Alterman then offers the myriad reasons we are less safe than ever, and yet, the perception, somehow is that our tough-talking Commander in Chief is a better guardian of our safety than John Kerry, who actually faced battle, could have been. That when it comes to staying safe, better to be the playground bully--dumb as shit but tough as nails--then the intellectual who will try to use his words to protect his friends.
Alterman again:
And yet making sense on foreign policy is not enough. It may actually be a net negative. As Bill Clinton famously explained, Americans prefer a President who appears "strong and wrong" to one who seems right but looks weak. If that means getting a bunch of innocent people killed or making foreign policy problems worse, so be it. Council on Foreign Relations president emeritus Leslie Gelb admitted as much when he wrote on the Wall Street Journal editorial page of the Democrats' alleged "Cheney Envy." (No, I do not think this was a reference to recent photos of the VP appearing on the Internet.) Gelb argued that "sometimes, even often, he and President Bush use [military power] too blatantly and bluntly, and it backfires. Such has been true of the administration's clumsy and erratic efforts to stop nuclear weapons programs in Iran and North Korea." Nor does it matter that Bush and Cheney "let U.S. forces march off to smash Saddam without a plan to win the peace, or...[that their] contempt alienated our closest allies needlessly." What matters, at least politically, he argued, is that "Americans need to feel assured that our leaders will crush those who would hurt us. Correctly or incorrectly, Americans wonder whether Democrats have the stomach for this. They don't wonder about Mr. Cheney or Mr. Bush."

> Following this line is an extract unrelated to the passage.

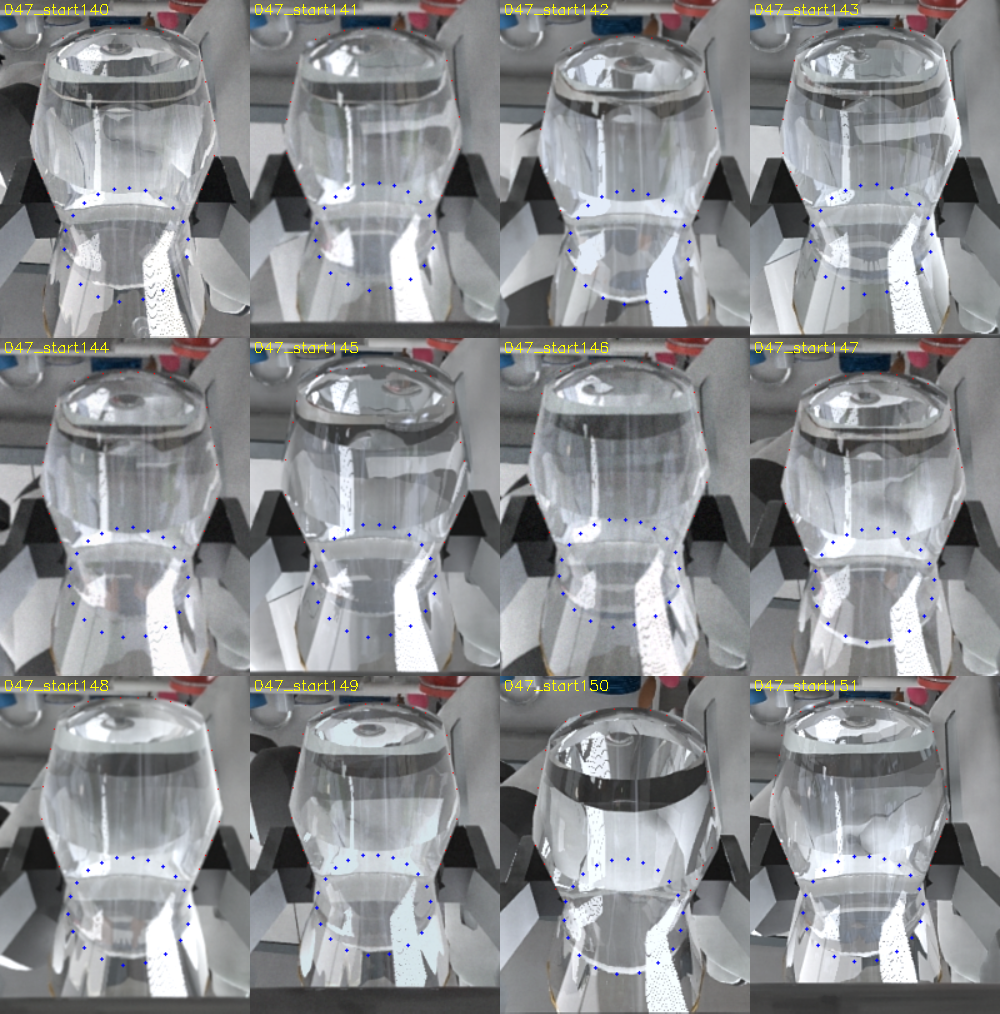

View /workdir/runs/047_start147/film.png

Consequently, Americans have retreated to some primal caveman part of their brains where the response to violence is to beat someone with a stick.

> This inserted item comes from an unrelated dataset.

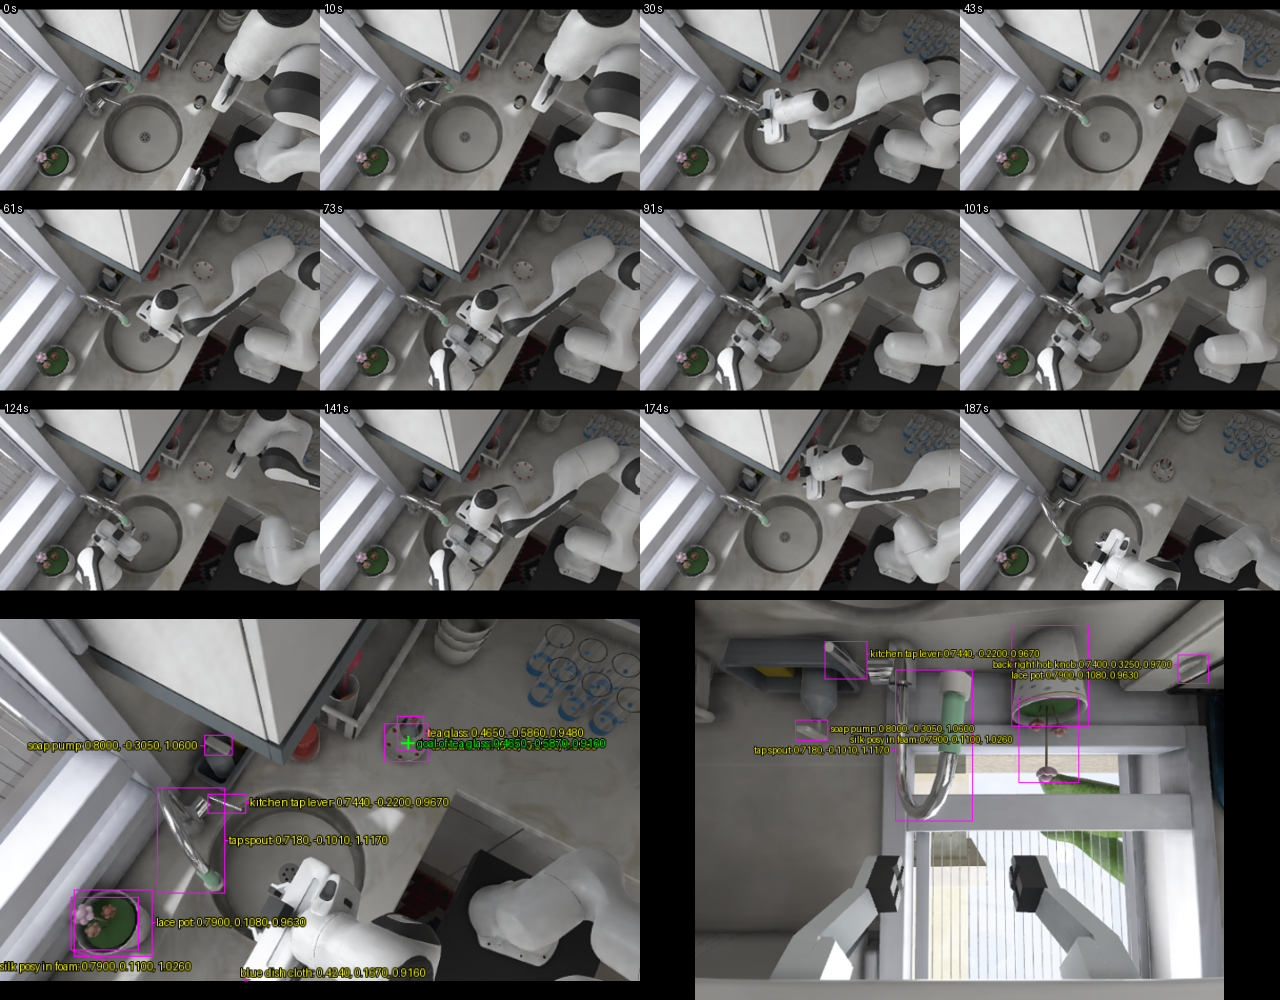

I'm not knocking masculinity. As a heterosexual woman, I'm more than attracted to men, although I've never been attracted to bullies. I'm a sucker for the wordsmith, who can woo me with words and ideas and yes, poetry. The one who probably got beaten up on the playground when he was a kid--I like that vulnerable part of himself. I don't think I would have ever dated a George Bush or Dick Cheney. And yet, as a nation, we seem to want to date these guys because they're going to kick the ass of the guy who whistles at us. Or says mean things to us.
Alterman:
So there's the conundrum. Talk tough and reach for your revolver often, and Americans might let you craft their healthcare, education and family-leave policies. Speak sensibly about foreign policy, and even if they agree with you, they'll go for the guy with the gun.
I continue to find myself wondering why we can't have a national discussion about this. Why can't we talk about our antipathy to intellectuals, our equation of intellectuals with effeminancy, the fact that tough guys make us feel safer. Do we really want to embrace the primitive parts of our brains? Or do we want to advance to some form of civilization? (And yes, that's a whole other can of worms--the domesticity imposed on men and women by civilization.)
Anyway. I know I sound like a broken record, but I cannot get over how pundits dance around this issue and refuse to name the tune.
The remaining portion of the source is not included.